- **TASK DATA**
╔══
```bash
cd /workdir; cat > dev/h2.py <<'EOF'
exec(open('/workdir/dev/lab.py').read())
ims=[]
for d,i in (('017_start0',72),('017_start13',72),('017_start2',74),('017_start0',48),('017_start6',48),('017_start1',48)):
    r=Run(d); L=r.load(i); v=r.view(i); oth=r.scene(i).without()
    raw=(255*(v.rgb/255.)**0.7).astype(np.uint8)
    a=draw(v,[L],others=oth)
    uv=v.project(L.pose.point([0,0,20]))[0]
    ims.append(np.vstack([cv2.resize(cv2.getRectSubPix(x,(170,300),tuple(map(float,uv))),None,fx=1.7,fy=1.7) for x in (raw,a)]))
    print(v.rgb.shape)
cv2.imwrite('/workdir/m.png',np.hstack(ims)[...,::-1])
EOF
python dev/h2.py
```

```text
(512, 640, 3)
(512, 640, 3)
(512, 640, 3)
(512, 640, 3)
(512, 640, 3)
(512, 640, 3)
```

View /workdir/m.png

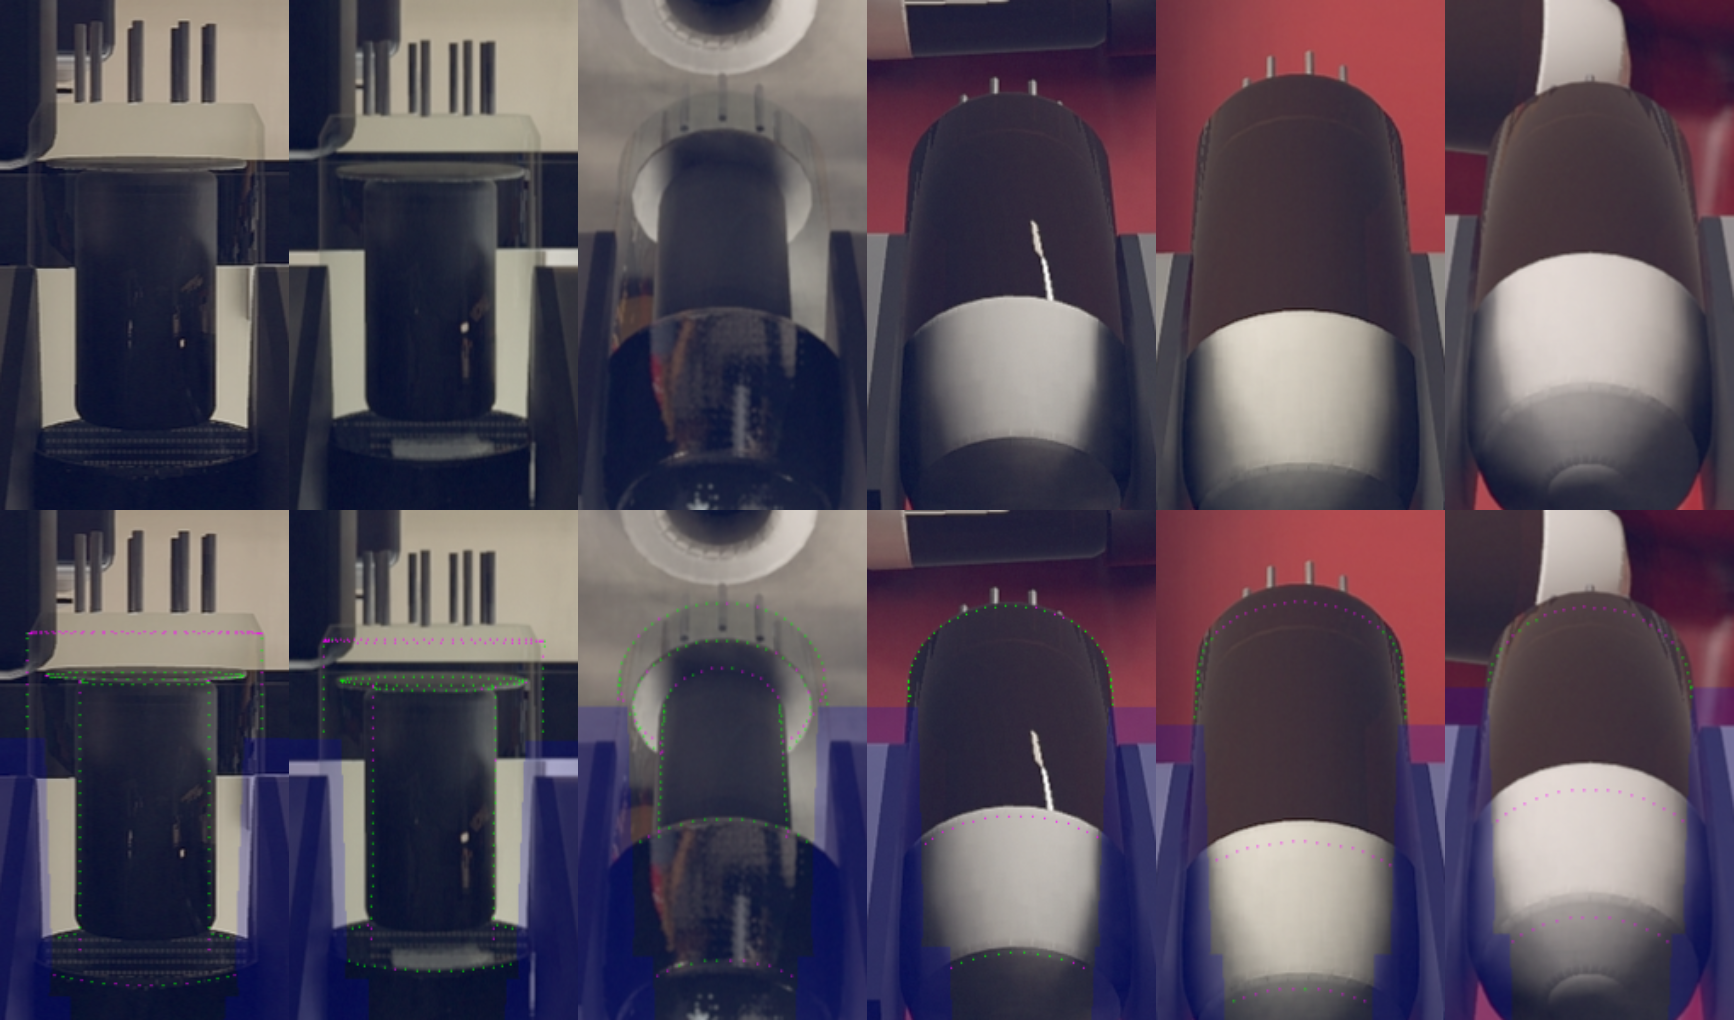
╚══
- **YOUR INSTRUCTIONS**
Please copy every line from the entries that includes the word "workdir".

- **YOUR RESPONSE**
cd /workdir; cat > dev/h2.py <<'EOF'
exec(open('/workdir/dev/lab.py').read())
cv2.imwrite('/workdir/m.png',np.hstack(ims)[...,::-1])
View /workdir/m.png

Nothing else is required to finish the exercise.